Saturday, October 9, 2010

Practicing with the iPad

The St Peter's Chamber orchestra is performing this weekend, and I'm principal violist. It's a small orchestra still in the "start up" phase, so there is no librarian. That means the responsibility of music distribution falls to the principals. I like to just email PDFs to my section and then bring the originals to the first rehearsal. Two of the three pieces were available from IMSLP and the other was a quick scan. I figured since I had the PDF versions, I would give the iPad a chance. After two days of trying to view the music that way, I gave up. It's just too small.

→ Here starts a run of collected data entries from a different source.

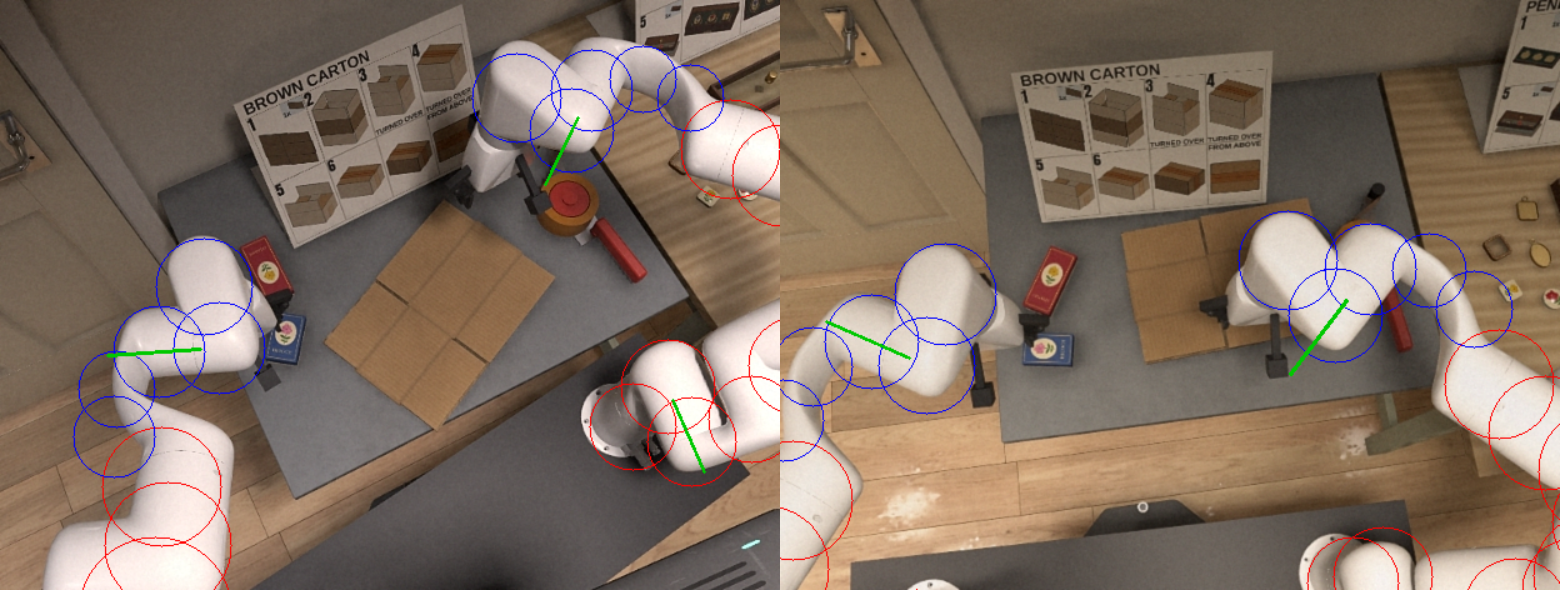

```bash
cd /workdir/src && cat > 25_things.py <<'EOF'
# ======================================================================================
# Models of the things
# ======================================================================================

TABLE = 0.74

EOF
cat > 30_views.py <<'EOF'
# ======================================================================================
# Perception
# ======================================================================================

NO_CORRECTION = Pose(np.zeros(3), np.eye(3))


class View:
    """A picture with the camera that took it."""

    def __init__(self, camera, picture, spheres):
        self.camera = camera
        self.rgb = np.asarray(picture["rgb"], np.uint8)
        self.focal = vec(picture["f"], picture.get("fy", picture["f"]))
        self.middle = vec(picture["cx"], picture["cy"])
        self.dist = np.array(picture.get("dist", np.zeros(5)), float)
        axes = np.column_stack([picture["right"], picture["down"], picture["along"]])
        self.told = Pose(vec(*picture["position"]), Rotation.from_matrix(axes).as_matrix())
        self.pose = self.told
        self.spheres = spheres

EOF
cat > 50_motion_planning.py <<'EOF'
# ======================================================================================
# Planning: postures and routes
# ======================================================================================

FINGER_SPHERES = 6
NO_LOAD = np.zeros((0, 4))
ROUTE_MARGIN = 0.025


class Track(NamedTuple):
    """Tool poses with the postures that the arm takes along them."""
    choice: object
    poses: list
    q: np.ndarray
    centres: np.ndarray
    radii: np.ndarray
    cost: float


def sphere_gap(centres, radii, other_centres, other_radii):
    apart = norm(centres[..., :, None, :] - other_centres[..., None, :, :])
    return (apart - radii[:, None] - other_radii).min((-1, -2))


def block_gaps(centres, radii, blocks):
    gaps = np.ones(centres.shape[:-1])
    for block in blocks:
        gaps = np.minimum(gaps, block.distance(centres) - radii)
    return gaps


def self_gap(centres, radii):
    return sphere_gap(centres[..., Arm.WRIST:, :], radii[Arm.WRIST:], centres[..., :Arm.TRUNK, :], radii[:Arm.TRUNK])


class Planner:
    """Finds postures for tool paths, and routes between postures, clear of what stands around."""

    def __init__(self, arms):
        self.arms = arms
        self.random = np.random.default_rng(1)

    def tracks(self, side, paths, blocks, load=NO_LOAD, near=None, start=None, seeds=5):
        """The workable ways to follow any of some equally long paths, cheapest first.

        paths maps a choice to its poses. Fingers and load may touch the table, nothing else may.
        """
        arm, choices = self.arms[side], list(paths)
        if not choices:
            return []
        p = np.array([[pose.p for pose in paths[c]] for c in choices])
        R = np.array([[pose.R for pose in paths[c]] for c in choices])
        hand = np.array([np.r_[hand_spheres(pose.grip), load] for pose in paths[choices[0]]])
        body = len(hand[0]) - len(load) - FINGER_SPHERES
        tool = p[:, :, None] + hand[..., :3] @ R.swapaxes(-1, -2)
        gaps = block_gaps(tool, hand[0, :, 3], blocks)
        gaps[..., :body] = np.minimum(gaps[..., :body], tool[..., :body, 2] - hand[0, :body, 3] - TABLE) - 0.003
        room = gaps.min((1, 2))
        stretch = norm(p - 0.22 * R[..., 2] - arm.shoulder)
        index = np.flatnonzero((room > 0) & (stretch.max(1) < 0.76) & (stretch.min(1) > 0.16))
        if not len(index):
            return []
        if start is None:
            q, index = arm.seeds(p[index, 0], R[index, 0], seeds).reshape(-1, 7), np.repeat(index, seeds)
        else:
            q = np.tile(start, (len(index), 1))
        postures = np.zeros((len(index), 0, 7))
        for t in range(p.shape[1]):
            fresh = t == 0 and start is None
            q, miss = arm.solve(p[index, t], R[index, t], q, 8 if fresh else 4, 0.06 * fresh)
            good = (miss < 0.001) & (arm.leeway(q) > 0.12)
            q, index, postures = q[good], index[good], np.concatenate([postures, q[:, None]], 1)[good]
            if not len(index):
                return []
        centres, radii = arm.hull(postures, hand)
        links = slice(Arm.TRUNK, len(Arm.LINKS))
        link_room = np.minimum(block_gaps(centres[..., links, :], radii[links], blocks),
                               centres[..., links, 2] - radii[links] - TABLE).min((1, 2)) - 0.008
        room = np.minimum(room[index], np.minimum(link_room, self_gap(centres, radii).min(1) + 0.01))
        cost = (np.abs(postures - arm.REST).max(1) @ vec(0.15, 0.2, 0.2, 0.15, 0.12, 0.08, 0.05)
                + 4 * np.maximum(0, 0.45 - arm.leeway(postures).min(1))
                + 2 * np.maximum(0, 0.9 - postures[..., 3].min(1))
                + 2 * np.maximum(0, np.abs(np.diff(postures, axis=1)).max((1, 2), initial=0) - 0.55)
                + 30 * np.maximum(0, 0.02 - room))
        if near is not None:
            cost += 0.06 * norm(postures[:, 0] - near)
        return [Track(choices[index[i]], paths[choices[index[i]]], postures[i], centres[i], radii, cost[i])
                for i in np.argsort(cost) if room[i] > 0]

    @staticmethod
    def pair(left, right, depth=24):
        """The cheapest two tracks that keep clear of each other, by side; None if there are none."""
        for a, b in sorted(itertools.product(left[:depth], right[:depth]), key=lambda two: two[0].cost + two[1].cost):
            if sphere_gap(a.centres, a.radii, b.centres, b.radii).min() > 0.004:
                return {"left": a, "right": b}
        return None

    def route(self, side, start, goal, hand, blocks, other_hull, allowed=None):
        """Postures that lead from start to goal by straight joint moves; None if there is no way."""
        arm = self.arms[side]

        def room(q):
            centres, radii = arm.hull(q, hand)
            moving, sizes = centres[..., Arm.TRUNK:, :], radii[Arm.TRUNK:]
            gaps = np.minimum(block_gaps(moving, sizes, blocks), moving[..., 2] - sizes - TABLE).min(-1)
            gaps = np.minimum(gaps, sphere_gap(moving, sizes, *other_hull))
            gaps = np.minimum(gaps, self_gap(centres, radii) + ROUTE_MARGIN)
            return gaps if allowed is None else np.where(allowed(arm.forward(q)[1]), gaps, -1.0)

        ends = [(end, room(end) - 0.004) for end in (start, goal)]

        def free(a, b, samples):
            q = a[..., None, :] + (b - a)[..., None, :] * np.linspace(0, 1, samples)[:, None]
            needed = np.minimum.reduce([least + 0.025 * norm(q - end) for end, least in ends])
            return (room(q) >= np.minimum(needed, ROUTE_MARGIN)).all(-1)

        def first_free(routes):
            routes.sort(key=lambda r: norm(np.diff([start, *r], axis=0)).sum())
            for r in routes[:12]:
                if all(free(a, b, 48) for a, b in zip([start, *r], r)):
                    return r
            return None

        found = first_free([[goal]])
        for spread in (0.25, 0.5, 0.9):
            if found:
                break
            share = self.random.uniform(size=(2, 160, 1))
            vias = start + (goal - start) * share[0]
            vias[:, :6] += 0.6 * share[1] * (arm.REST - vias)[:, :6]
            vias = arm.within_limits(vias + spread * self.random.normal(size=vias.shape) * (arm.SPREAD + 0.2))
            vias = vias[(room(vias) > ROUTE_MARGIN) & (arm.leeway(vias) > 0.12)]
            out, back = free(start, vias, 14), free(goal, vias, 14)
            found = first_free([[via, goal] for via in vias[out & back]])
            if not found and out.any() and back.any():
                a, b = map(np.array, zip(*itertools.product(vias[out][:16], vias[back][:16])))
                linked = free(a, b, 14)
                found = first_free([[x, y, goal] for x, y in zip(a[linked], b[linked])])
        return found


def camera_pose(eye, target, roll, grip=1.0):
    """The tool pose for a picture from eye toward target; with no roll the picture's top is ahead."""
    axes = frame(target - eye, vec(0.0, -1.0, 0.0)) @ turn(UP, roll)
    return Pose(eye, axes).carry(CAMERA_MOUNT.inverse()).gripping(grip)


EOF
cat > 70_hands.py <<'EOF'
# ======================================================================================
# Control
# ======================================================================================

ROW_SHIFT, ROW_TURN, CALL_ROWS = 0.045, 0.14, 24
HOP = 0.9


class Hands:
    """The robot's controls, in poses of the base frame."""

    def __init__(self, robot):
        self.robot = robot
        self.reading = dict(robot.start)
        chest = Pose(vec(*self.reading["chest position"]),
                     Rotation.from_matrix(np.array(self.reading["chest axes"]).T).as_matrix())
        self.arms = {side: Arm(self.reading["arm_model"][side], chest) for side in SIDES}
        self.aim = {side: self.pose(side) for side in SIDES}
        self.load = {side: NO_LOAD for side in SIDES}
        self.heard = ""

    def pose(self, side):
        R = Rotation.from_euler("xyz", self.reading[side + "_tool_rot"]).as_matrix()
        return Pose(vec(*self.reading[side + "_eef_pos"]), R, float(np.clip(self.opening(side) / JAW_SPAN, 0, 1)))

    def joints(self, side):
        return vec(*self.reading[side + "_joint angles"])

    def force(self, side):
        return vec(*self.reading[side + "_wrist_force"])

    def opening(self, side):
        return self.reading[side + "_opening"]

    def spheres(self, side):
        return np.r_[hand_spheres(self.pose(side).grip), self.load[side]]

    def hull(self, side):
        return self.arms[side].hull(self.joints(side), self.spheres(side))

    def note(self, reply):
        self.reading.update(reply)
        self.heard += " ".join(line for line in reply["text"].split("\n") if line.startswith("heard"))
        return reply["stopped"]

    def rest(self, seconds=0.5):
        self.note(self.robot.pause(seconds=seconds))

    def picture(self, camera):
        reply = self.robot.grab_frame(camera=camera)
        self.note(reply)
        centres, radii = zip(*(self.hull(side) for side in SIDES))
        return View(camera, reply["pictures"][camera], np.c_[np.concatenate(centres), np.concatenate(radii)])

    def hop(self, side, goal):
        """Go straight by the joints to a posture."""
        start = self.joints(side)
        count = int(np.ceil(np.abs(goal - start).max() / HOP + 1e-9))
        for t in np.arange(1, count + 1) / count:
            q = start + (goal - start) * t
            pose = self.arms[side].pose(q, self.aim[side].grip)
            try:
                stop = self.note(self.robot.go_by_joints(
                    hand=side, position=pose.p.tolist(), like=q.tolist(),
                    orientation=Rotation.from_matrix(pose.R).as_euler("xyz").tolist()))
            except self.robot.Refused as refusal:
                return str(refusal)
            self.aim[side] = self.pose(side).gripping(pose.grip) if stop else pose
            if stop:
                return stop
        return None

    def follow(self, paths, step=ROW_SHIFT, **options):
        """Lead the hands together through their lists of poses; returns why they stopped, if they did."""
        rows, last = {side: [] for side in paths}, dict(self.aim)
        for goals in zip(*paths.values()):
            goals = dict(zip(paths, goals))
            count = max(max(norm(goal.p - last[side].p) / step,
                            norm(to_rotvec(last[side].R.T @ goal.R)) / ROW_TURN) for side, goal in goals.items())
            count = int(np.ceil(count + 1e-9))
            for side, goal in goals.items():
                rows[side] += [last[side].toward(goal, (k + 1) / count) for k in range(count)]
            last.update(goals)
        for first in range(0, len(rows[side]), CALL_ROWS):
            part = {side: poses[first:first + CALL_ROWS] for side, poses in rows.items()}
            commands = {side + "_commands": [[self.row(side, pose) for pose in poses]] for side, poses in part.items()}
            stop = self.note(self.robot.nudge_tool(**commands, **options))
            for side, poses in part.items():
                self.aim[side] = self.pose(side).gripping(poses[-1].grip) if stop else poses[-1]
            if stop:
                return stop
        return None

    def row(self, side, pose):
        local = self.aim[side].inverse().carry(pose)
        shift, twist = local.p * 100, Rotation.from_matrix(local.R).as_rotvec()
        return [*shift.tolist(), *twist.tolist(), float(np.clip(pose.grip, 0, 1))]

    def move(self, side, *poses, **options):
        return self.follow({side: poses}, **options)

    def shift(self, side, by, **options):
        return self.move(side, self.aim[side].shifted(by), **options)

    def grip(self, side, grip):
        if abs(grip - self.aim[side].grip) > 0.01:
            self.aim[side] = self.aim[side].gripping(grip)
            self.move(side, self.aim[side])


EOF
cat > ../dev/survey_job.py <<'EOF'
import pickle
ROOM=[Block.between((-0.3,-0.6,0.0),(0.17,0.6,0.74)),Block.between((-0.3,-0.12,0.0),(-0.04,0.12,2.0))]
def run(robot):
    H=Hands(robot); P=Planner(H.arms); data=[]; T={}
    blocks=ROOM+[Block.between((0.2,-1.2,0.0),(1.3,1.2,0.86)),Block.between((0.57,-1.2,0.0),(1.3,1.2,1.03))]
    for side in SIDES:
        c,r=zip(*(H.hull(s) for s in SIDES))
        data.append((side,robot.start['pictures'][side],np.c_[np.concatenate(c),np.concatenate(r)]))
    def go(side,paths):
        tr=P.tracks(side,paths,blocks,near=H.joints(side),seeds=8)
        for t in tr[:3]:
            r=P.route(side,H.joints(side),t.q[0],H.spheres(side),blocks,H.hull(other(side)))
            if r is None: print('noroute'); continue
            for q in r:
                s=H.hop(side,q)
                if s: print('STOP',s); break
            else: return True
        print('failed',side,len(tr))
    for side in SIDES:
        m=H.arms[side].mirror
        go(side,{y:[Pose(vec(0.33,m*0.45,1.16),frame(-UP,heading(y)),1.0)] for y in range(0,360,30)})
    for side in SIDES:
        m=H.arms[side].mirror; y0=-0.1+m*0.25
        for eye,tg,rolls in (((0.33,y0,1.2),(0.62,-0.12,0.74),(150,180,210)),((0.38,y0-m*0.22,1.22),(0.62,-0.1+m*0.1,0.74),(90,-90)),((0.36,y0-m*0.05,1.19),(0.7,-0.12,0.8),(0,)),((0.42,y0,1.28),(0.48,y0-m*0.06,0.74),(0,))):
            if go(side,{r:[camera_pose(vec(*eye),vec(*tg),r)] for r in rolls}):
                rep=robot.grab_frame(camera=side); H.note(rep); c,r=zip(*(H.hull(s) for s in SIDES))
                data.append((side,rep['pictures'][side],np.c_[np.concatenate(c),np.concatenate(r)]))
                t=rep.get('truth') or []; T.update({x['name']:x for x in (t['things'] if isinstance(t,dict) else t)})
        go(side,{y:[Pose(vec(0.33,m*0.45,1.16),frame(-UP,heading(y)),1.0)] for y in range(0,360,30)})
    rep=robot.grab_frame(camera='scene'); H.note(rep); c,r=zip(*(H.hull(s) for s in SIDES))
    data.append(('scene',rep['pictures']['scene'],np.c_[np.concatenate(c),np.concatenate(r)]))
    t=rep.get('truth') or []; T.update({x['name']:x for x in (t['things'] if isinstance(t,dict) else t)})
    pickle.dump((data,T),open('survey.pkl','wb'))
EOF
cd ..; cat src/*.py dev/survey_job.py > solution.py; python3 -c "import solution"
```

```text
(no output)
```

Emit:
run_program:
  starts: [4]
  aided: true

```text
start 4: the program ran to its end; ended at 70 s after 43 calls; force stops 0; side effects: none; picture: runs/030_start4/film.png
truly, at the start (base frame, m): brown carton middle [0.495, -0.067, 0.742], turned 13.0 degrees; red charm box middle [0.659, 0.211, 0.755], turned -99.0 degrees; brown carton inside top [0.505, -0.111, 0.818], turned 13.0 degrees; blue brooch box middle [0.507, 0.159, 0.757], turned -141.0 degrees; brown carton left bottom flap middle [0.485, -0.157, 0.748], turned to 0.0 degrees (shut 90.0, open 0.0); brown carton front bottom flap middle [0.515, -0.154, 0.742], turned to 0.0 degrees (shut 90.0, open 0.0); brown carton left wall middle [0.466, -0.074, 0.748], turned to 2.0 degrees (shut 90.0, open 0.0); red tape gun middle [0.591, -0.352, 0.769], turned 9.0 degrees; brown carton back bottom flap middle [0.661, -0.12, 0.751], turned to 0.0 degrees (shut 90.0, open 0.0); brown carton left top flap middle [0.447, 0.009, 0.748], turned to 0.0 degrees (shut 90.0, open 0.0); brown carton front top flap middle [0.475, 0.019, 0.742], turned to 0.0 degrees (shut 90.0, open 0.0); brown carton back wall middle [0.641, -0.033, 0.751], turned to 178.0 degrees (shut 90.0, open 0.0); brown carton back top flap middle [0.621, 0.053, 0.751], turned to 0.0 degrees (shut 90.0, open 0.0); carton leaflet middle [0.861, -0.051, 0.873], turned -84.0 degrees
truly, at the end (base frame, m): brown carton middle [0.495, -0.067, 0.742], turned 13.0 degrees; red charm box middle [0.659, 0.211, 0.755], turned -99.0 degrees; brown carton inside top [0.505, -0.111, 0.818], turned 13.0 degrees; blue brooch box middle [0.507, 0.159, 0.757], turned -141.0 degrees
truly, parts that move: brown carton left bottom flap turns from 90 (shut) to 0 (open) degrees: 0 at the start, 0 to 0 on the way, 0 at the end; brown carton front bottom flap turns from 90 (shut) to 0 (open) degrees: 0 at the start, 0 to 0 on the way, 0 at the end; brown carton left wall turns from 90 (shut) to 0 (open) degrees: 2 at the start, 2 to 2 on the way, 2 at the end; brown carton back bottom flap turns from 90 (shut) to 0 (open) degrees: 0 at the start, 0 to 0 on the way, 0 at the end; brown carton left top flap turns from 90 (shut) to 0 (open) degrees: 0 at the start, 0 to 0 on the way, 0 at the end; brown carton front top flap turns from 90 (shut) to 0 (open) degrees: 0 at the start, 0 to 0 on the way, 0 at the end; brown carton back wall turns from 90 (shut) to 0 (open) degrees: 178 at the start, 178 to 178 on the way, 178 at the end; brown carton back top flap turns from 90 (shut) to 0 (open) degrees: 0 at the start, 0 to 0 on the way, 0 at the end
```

I have the PDFs in UnrealBook (on recommendation of choirguy at the TechInMusicEd blog, it’s his current favorite).  They display nicely in portrait, just small.  In landscape, the music becomes more readable, but the program doesn’t really handle scrolling well.  Sure, you can grab the music and drag it up to see the bottom half of the page, but a tap is all it takes to turn to the next page.  Half the time, the app thought my attempts at sliding to move the music were really taps and I ended up going forwards or backwards pages when all I wanted was to see the music on the bottom half of the page.  This just reinforces my desire to find a bigger screened tablet.  The problem is, 12” widescreen is the new norm, and I’ve already seen that it doesn’t add anything to the overall size of a full sheet of music. 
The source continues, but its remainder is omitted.